Мы отъехали метров на двести от дома Марины, и Суворов вновь остановил машину, затем достал сигарету и закурил.

– В избе все перевернуто вверх дном, даже детскую коляску искромсали ножом. Что они могли искать, Аня? Что им нужно? Судя по всему, твоя Людмила не пылает к Марине родственными чувствами?

– Я не знаю! Я ничего не знаю, Саша! – взмолилась я. – Я просто хотела узнать, действительно ли Сергей мне изменяет. И, как всякая женщина, которую обманули, я хотела увидеть свою соперницу. Я не подозревала, что все так закручено. Я теперь не сомневаюсь, что и бежевый «Москвич», из-за которого я залетела в арык, тоже их рук дело. И Клим... как он вовремя оказался на месте происшествия... – Хотя, – я задумалась на мгновение, – у него железное алиби. Я знаю точно, в это время он был на вечеринке у Риммы.

– За рулем «Москвича» мог находиться кто угодно, если твой Ворошилов связан с Милехиным!

– Но при чем здесь Сережа! – заплакала я. – Что им от него нужно?
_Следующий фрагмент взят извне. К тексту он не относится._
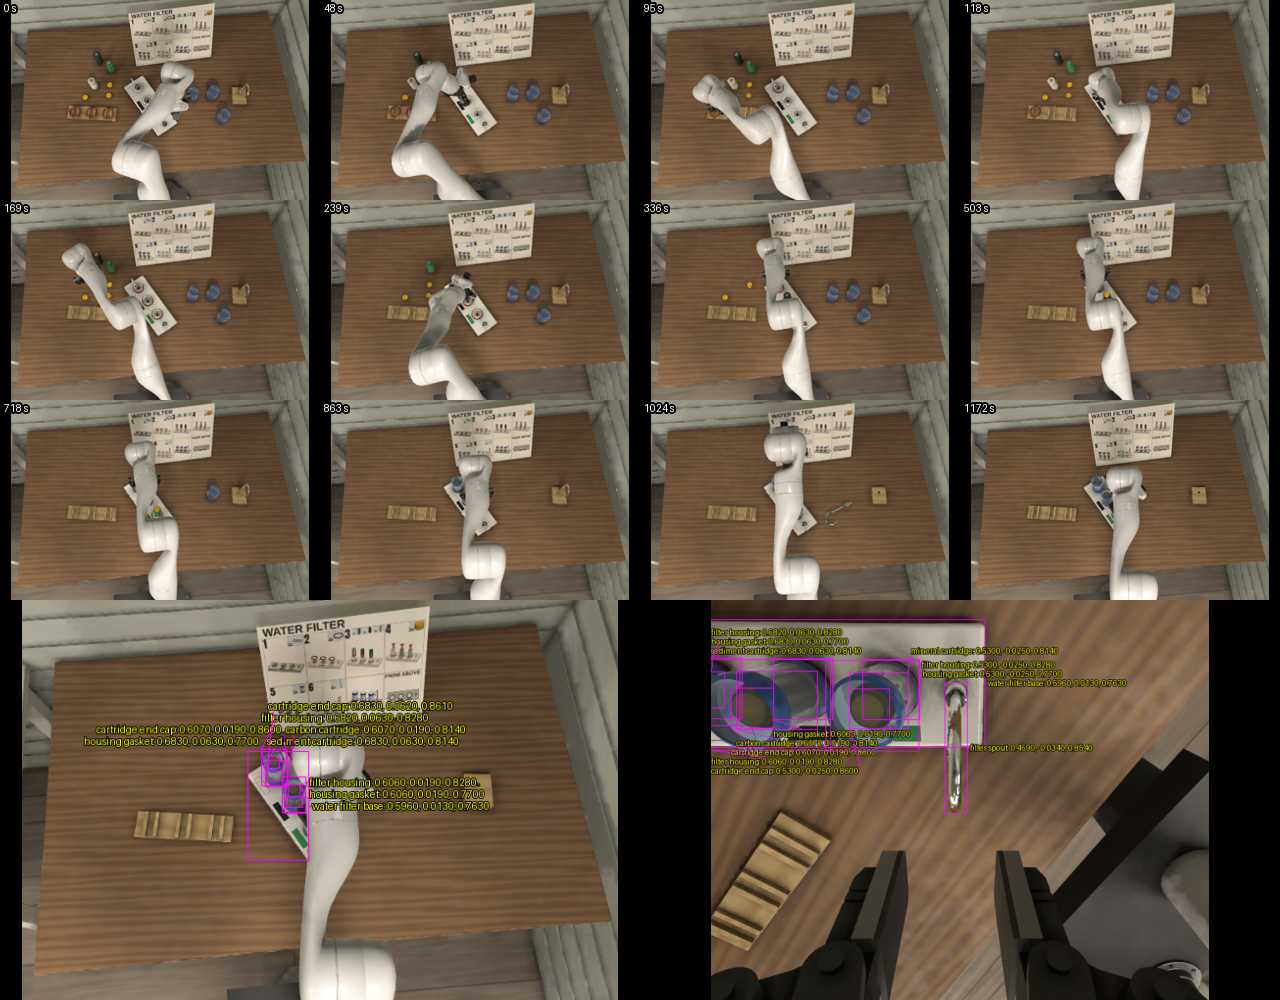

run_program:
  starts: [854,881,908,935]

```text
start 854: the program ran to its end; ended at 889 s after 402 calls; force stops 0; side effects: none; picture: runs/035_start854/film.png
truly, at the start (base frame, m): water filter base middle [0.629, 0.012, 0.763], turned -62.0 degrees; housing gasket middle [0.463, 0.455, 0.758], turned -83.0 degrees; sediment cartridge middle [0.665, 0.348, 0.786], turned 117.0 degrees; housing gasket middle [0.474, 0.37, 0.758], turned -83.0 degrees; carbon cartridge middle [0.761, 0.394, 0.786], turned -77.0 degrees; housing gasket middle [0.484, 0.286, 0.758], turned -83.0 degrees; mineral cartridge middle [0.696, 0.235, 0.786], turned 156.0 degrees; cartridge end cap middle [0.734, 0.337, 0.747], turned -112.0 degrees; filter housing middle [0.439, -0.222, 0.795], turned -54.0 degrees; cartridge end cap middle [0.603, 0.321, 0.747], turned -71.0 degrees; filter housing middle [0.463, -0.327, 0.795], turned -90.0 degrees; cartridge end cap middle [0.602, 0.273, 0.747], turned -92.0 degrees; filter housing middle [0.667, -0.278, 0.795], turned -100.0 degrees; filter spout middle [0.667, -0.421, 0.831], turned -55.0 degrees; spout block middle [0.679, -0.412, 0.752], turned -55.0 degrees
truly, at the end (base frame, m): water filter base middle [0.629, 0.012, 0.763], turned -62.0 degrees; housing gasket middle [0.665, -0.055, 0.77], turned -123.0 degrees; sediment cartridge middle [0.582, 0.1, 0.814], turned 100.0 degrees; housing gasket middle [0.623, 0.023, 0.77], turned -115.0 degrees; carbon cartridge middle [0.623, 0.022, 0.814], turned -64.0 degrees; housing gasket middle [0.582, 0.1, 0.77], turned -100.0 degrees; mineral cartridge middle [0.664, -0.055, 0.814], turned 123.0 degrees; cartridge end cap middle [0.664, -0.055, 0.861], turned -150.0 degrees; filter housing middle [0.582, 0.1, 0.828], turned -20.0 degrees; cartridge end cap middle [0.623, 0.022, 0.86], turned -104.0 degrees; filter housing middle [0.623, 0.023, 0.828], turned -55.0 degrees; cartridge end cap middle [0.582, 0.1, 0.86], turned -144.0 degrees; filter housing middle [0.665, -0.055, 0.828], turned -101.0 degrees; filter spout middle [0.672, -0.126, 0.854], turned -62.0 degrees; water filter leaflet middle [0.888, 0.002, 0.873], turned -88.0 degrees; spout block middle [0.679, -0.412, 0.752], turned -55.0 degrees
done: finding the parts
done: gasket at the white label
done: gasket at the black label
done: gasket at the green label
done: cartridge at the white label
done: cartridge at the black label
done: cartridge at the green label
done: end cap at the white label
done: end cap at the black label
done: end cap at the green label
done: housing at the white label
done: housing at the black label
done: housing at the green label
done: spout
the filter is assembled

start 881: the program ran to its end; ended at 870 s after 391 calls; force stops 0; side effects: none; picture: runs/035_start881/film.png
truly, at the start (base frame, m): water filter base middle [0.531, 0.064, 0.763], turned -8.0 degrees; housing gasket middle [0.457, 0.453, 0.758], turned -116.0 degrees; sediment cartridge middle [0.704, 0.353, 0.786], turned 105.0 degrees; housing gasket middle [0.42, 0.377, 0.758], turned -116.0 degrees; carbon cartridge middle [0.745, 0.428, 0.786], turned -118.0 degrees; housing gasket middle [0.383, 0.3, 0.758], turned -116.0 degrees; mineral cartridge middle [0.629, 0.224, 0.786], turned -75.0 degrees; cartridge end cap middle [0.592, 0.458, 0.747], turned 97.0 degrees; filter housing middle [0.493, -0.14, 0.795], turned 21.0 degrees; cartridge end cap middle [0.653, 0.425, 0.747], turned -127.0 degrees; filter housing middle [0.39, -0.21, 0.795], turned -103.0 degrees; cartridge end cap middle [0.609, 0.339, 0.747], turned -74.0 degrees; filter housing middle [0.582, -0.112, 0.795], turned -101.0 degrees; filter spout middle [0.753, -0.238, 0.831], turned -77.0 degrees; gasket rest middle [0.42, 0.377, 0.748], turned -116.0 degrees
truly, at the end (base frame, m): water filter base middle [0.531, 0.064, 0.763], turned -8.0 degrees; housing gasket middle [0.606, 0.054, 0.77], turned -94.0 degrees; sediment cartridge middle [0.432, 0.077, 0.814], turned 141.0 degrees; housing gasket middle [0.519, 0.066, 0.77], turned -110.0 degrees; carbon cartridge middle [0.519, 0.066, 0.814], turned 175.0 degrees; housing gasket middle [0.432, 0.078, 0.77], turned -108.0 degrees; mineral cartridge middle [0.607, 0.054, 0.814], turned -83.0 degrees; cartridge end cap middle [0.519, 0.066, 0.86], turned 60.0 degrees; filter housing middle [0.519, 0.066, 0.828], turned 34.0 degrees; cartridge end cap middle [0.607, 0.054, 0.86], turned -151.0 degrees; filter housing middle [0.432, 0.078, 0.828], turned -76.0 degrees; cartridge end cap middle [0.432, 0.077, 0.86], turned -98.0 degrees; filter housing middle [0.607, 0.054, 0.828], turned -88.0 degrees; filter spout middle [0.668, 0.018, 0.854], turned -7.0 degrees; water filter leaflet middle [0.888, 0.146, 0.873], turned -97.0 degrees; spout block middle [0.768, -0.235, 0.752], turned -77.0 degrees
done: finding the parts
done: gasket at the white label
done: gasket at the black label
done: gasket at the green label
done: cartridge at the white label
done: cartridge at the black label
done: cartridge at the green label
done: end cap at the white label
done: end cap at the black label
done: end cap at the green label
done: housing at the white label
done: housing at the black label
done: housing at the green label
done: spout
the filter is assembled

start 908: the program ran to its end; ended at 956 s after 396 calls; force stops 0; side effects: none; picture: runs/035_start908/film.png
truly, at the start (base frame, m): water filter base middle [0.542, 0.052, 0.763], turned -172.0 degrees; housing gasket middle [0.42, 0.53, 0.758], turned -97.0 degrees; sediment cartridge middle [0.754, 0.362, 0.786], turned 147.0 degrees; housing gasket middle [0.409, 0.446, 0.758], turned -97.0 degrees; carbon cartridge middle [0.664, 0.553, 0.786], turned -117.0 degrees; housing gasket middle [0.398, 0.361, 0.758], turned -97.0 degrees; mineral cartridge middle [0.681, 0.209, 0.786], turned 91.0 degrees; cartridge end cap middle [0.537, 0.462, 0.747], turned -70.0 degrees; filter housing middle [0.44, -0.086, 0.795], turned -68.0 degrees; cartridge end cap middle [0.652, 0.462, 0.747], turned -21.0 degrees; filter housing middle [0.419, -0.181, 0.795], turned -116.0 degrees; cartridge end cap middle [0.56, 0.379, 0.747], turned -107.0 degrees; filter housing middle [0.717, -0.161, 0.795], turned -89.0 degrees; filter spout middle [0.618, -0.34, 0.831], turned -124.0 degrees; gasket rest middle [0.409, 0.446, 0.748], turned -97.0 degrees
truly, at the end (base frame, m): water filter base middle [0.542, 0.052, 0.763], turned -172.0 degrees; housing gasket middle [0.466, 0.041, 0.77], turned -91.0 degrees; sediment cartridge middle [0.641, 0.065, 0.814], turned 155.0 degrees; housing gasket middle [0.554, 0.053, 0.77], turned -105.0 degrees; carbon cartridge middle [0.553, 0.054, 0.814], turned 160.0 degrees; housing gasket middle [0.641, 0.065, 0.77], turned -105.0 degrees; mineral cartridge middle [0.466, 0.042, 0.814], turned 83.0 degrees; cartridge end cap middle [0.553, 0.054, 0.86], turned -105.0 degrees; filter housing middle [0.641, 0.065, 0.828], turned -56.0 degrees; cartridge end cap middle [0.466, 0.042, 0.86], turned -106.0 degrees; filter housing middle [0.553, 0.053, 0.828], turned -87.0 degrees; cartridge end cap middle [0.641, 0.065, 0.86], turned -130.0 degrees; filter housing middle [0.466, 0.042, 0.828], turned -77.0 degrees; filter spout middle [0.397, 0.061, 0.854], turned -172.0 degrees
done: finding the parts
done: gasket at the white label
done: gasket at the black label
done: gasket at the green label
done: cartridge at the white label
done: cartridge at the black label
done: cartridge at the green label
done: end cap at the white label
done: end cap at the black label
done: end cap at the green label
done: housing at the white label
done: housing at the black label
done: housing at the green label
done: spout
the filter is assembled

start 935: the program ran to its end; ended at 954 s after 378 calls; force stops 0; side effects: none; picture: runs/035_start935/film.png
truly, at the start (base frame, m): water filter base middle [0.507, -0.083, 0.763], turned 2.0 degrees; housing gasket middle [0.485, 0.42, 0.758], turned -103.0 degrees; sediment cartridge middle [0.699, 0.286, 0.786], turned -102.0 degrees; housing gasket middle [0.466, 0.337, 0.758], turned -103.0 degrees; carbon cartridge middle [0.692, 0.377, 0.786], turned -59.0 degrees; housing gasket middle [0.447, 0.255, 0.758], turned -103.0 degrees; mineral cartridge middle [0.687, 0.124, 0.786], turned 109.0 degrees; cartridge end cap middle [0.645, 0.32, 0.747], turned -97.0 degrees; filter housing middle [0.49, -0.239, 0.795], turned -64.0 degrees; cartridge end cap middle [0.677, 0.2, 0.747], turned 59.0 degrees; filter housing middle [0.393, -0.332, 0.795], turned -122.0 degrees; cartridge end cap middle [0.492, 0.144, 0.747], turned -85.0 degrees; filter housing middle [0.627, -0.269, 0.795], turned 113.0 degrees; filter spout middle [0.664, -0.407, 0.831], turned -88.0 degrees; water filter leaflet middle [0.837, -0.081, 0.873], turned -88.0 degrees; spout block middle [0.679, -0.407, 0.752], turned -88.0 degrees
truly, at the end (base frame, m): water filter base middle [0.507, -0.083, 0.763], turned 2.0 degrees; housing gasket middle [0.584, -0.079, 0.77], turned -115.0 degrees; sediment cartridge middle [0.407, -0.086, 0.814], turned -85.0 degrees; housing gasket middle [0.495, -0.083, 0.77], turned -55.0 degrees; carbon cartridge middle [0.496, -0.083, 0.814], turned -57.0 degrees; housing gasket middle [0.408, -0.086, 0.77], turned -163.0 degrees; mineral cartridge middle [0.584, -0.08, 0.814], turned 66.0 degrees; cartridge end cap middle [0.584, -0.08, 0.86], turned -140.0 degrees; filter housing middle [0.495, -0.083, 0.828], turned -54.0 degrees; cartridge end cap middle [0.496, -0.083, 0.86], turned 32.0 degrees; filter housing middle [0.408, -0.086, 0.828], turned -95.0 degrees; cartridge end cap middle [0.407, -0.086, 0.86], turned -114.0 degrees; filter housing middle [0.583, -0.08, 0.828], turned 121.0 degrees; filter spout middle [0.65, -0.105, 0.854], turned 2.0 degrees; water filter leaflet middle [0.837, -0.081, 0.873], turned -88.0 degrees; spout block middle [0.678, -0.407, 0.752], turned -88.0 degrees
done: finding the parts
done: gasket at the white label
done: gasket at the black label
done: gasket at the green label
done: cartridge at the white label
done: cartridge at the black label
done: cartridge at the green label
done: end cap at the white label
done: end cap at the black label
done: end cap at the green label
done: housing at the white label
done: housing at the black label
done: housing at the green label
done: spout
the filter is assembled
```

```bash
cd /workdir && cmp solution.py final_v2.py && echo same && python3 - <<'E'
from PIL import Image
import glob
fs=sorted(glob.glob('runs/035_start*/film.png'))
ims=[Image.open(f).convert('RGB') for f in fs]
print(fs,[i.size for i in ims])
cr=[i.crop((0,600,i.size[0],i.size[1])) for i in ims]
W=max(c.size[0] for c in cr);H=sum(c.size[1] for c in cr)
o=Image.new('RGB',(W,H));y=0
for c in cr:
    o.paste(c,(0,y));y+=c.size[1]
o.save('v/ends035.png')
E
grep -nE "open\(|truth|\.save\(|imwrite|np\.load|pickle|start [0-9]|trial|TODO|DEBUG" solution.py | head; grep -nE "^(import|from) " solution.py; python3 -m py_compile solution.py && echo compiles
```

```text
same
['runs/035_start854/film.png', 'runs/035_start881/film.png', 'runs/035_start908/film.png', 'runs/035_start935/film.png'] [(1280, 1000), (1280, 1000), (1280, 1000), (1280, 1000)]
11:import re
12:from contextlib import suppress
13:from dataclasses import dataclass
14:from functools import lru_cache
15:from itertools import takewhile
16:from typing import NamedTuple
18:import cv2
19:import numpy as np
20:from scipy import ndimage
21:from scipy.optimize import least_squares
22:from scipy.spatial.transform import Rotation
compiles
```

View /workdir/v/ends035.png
Подсунули ему эту девку и теперь шантажируют? Деньги с него тянут? Но какой им резон его шантажировать, если я и так все знаю? – Я схватилась за голову. – Господи, зачем я в это влезла? Нет бы дождаться Сережу и выяснить все без свидетелей!

– Аня! – строго сказал Суворов. – Зачем голосить понапрасну? Неужели не понятно, что тебя намеренно спровоцировали? Не знаю, кто приложил к этому руку, но специально выбрали момент и подбросили всю эту гадость, на которую ты клюнула, как щука на живца. На твоего мужа устроили охоту, причем с твоей помощью. Ты не находишь?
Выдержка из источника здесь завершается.